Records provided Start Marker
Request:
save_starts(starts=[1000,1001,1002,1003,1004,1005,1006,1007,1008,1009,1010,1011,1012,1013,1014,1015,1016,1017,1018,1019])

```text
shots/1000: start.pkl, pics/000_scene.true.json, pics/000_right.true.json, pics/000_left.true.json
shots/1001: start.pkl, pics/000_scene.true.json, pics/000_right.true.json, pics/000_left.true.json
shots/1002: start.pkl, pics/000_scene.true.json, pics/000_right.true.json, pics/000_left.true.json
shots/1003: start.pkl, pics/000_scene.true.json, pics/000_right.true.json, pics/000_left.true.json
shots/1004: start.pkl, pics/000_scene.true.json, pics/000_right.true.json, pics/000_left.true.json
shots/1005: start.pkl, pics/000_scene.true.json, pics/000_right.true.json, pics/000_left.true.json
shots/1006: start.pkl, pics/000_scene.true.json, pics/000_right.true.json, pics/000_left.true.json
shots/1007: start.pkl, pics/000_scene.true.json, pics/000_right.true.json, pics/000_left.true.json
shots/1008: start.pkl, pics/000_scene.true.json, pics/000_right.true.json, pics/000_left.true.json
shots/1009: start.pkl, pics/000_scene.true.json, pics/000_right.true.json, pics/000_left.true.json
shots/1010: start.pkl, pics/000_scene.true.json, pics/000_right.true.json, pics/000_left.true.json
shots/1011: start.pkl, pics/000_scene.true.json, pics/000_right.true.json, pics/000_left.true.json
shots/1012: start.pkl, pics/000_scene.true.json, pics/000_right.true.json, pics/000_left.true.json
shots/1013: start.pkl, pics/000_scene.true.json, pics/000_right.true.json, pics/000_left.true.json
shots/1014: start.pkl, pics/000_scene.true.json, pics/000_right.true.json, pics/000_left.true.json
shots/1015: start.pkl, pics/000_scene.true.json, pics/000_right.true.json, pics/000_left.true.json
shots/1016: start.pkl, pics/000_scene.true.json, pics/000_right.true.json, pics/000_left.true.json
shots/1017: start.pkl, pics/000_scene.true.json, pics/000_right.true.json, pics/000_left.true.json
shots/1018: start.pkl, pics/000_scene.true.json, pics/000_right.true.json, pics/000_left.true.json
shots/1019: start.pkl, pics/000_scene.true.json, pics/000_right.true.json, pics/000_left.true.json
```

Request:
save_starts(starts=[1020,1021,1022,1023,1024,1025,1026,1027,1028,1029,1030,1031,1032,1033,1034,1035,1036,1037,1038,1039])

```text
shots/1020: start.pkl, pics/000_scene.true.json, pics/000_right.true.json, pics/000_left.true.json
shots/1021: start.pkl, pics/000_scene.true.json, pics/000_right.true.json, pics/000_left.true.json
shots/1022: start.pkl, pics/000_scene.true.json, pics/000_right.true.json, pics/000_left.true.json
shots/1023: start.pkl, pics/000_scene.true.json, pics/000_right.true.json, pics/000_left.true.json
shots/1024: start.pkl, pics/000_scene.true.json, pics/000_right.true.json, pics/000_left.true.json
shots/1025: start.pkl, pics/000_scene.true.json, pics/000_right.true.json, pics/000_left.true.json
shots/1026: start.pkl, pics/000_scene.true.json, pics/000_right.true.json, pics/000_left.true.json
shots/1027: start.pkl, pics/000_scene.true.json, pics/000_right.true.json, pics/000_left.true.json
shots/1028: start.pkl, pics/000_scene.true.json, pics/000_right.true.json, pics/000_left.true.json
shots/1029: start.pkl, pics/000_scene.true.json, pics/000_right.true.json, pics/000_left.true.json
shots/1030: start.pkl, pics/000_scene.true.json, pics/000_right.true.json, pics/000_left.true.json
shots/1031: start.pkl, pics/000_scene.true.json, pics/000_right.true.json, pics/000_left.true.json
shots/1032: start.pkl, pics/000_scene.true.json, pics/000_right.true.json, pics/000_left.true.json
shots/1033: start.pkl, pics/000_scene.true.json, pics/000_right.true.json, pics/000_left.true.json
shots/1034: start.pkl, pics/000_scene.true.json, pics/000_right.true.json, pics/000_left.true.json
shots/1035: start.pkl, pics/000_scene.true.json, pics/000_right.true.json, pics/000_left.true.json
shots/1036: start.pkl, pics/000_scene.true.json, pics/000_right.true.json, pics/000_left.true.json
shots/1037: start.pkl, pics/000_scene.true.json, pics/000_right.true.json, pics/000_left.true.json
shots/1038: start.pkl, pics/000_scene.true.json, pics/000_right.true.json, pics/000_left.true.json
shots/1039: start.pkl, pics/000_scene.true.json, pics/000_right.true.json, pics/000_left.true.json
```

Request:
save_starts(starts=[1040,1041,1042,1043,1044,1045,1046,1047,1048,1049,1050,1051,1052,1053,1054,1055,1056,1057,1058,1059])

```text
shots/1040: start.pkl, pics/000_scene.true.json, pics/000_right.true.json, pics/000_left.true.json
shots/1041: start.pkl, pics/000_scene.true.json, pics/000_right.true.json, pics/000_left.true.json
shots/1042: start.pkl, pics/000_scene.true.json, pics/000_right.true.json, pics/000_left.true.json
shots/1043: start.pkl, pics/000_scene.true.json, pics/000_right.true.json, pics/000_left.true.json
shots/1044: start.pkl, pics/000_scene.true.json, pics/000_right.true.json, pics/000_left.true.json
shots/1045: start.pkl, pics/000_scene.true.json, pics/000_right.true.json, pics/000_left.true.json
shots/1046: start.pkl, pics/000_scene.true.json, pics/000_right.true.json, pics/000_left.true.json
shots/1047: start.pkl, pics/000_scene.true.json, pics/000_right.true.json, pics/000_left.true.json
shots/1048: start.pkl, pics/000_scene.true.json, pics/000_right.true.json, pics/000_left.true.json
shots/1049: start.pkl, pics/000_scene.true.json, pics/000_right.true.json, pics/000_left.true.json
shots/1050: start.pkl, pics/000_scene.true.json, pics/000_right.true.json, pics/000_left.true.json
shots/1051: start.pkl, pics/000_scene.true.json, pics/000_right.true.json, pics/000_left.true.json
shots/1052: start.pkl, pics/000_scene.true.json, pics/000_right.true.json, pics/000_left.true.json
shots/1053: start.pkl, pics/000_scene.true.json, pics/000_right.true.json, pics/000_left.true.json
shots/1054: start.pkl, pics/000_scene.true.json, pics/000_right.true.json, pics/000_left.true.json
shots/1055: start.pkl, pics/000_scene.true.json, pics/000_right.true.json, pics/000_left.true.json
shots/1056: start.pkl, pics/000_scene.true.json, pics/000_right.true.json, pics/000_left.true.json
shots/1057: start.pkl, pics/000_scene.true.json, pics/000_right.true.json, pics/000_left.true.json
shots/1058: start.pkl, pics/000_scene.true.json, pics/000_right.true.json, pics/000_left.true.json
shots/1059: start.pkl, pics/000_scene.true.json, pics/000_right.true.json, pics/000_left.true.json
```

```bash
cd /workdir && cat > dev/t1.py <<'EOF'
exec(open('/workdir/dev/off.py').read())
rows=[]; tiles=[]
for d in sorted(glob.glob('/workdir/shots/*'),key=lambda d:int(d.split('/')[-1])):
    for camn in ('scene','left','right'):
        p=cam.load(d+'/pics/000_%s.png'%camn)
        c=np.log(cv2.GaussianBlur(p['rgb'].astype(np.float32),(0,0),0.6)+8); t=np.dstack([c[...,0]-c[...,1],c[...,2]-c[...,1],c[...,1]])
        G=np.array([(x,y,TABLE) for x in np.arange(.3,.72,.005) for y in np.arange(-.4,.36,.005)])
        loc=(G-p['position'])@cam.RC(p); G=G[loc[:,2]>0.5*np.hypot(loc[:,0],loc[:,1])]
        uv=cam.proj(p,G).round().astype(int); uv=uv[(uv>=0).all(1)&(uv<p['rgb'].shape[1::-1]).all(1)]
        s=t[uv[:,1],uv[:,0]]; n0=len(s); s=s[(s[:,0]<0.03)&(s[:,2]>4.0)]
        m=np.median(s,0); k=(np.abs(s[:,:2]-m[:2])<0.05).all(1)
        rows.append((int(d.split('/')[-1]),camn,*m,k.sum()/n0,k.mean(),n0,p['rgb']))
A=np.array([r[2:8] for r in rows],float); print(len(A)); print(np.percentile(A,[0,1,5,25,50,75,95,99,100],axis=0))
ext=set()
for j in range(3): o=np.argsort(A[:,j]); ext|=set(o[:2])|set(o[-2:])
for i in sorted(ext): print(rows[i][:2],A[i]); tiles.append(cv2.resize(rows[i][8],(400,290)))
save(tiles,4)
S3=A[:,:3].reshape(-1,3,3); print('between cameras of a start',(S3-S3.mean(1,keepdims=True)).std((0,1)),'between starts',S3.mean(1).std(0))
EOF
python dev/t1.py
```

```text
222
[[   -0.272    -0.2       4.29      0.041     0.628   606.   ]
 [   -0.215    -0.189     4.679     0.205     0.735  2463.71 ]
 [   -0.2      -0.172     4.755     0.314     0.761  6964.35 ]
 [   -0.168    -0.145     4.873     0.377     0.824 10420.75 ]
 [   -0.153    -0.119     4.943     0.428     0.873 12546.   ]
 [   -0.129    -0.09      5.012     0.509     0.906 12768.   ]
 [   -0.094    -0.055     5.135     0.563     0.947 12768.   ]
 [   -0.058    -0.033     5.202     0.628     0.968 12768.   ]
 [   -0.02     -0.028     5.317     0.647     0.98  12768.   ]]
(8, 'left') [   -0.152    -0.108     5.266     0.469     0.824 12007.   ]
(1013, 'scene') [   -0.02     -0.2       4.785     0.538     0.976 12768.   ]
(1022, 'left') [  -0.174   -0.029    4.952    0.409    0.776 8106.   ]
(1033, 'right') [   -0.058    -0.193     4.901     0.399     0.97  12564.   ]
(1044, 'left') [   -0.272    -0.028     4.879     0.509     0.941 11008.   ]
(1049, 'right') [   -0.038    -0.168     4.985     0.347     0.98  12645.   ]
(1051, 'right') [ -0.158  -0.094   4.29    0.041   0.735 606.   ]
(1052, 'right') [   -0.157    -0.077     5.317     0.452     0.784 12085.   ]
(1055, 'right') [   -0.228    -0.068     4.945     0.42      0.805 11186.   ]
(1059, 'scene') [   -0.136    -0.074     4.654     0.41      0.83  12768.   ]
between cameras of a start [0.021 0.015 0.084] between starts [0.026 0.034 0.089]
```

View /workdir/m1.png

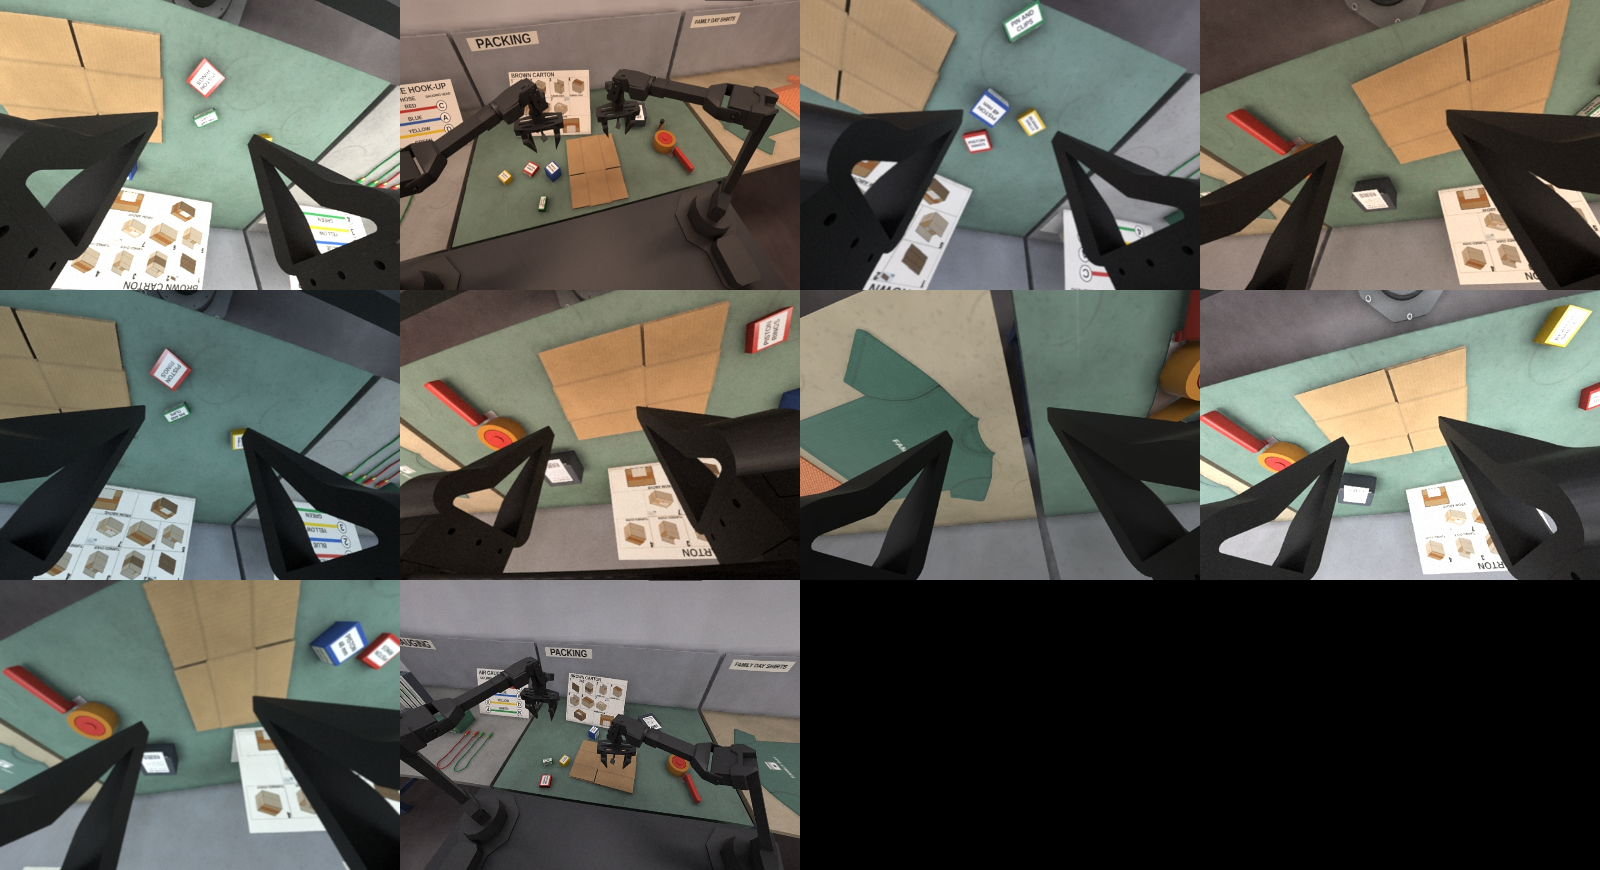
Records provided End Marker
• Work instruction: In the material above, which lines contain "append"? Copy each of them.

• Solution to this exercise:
        rows.append((int(d.split('/')[-1]),camn,*m,k.sum()/n0,k.mean(),n0,p['rgb']))
for i in sorted(ext): print(rows[i][:2],A[i]); tiles.append(cv2.resize(rows[i][8],(400,290)))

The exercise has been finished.